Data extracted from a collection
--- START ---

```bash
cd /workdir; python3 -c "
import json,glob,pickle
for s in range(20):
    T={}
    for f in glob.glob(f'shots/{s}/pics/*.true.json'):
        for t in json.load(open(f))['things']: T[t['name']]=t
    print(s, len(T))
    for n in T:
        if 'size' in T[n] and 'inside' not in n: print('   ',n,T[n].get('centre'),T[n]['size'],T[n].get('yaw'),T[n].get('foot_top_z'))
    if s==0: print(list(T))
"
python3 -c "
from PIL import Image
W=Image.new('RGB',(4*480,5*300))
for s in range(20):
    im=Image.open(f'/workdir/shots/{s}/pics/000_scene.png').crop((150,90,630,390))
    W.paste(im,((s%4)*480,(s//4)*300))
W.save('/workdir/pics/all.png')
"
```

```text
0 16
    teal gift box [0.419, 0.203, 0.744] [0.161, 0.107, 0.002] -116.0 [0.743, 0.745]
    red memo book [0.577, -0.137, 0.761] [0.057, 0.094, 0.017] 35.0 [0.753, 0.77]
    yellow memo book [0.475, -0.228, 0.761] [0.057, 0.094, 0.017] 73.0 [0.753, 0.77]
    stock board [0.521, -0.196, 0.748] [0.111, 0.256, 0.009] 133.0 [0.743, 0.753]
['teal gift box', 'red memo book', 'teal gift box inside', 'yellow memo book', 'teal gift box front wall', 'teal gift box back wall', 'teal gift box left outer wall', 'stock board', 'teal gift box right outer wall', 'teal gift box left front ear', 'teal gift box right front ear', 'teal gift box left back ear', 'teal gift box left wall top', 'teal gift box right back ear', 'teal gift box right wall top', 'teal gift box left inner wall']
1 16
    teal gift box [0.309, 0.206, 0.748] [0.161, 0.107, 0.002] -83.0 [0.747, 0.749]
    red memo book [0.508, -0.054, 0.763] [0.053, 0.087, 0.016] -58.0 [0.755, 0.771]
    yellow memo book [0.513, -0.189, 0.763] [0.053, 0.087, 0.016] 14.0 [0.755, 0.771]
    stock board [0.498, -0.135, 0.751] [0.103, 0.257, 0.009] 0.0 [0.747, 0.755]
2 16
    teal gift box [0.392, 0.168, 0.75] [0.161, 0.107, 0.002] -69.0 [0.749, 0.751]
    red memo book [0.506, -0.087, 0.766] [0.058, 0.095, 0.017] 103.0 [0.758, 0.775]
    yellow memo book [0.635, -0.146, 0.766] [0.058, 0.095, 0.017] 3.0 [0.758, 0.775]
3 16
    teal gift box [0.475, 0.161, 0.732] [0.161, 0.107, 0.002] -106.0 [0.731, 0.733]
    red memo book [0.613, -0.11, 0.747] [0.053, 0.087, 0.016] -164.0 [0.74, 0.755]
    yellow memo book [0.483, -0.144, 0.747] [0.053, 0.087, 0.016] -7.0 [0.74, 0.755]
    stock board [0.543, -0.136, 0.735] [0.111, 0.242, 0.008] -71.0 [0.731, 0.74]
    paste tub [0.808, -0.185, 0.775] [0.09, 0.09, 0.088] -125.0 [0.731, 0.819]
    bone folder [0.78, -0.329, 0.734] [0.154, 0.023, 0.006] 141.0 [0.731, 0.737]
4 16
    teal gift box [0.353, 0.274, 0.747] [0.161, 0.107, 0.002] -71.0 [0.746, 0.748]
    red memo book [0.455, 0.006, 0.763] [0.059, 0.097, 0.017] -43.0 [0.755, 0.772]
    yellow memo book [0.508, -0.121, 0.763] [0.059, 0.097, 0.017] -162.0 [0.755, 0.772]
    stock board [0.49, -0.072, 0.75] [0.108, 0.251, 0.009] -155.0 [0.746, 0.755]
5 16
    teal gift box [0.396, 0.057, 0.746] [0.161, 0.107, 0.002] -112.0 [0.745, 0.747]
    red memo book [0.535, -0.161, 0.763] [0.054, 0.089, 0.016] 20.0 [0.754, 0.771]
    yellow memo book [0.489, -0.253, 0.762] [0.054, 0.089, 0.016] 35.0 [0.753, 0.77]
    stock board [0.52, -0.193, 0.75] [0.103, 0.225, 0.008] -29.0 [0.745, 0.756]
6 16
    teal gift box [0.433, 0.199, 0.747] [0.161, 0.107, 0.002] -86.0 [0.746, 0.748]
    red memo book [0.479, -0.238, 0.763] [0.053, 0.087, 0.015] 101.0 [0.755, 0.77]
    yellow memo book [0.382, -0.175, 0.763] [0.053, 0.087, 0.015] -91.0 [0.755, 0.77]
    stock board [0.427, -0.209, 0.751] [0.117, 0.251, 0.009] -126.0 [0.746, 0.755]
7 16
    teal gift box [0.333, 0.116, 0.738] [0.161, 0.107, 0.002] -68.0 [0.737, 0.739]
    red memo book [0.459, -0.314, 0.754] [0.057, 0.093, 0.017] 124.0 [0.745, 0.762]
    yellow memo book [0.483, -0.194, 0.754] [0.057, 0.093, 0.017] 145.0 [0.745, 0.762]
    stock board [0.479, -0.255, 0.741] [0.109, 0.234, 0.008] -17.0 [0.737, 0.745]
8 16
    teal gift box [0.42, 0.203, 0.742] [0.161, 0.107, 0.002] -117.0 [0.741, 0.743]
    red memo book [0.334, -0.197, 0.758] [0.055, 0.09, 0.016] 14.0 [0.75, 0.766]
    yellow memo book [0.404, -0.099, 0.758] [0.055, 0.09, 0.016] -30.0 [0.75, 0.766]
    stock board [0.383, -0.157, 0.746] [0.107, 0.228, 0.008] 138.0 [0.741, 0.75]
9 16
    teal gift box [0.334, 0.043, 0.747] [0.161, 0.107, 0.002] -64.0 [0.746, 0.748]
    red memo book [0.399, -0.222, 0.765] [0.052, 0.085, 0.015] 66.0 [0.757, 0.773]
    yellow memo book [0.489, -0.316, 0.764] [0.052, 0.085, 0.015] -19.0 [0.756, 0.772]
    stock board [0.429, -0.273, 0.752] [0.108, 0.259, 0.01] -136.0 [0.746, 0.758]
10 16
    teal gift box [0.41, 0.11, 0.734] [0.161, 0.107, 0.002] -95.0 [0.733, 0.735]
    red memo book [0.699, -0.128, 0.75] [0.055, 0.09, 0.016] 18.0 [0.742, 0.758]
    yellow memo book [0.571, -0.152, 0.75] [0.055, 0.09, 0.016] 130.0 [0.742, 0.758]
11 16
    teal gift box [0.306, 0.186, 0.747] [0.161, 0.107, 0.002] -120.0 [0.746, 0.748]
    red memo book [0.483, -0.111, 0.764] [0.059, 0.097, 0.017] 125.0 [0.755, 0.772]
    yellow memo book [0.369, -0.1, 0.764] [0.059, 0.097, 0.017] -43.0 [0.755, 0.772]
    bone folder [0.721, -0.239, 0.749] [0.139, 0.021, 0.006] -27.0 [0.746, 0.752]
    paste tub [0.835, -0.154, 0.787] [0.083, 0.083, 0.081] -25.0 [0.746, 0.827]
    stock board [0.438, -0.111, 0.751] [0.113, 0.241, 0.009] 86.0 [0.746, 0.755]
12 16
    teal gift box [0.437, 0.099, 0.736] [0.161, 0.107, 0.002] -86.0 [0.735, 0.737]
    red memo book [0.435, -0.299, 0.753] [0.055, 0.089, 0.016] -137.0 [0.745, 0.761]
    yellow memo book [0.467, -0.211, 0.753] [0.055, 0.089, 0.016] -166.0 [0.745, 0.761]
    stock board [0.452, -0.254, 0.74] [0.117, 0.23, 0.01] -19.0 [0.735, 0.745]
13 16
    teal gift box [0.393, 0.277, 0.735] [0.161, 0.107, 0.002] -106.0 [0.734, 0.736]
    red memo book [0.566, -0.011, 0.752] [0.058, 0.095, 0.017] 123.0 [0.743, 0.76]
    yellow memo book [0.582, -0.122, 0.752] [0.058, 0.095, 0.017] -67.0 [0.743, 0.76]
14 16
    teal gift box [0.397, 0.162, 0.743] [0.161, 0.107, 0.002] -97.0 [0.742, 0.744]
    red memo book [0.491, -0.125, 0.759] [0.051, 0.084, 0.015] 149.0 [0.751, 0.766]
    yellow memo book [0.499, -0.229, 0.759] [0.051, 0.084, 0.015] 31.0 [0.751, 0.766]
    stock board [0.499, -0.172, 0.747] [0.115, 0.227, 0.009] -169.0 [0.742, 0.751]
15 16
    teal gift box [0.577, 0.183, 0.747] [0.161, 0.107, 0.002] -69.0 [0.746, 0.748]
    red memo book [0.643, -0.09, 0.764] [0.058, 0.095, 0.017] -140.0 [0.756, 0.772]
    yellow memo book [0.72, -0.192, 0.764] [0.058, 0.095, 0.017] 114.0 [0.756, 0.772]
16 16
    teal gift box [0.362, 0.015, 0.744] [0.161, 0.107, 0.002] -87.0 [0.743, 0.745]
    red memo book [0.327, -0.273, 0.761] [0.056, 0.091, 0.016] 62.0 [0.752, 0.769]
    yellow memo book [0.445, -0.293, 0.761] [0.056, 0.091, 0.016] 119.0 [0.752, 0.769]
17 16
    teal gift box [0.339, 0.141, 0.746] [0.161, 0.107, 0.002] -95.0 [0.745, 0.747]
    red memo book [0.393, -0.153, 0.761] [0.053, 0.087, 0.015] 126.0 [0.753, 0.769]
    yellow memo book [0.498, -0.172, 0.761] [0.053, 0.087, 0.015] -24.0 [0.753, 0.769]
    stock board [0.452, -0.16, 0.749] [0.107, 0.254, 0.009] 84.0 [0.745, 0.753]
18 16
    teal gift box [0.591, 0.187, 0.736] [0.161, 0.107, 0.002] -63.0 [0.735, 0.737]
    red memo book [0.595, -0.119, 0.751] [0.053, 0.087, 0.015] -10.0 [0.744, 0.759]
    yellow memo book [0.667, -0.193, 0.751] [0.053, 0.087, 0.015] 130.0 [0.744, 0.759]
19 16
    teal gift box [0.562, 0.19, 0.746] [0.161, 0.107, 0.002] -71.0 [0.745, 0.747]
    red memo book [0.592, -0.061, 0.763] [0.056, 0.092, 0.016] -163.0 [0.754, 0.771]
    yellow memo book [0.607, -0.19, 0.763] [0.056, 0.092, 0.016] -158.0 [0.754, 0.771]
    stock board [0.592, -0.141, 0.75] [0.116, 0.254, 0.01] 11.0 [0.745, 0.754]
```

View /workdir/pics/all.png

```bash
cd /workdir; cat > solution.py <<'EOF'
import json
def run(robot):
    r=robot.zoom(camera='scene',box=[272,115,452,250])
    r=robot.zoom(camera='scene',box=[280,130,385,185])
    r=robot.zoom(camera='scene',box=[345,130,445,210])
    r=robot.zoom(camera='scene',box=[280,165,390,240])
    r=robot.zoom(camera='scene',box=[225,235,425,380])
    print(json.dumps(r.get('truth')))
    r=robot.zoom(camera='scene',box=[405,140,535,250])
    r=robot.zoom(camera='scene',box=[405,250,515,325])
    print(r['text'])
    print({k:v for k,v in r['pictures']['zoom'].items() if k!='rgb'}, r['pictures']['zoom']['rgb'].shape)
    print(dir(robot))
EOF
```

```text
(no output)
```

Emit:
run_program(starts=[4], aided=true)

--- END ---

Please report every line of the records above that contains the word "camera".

    r=robot.zoom(camera='scene',box=[272,115,452,250])
    r=robot.zoom(camera='scene',box=[280,130,385,185])
    r=robot.zoom(camera='scene',box=[345,130,445,210])
    r=robot.zoom(camera='scene',box=[280,165,390,240])
    r=robot.zoom(camera='scene',box=[225,235,425,380])
    r=robot.zoom(camera='scene',box=[405,140,535,250])
    r=robot.zoom(camera='scene',box=[405,250,515,325])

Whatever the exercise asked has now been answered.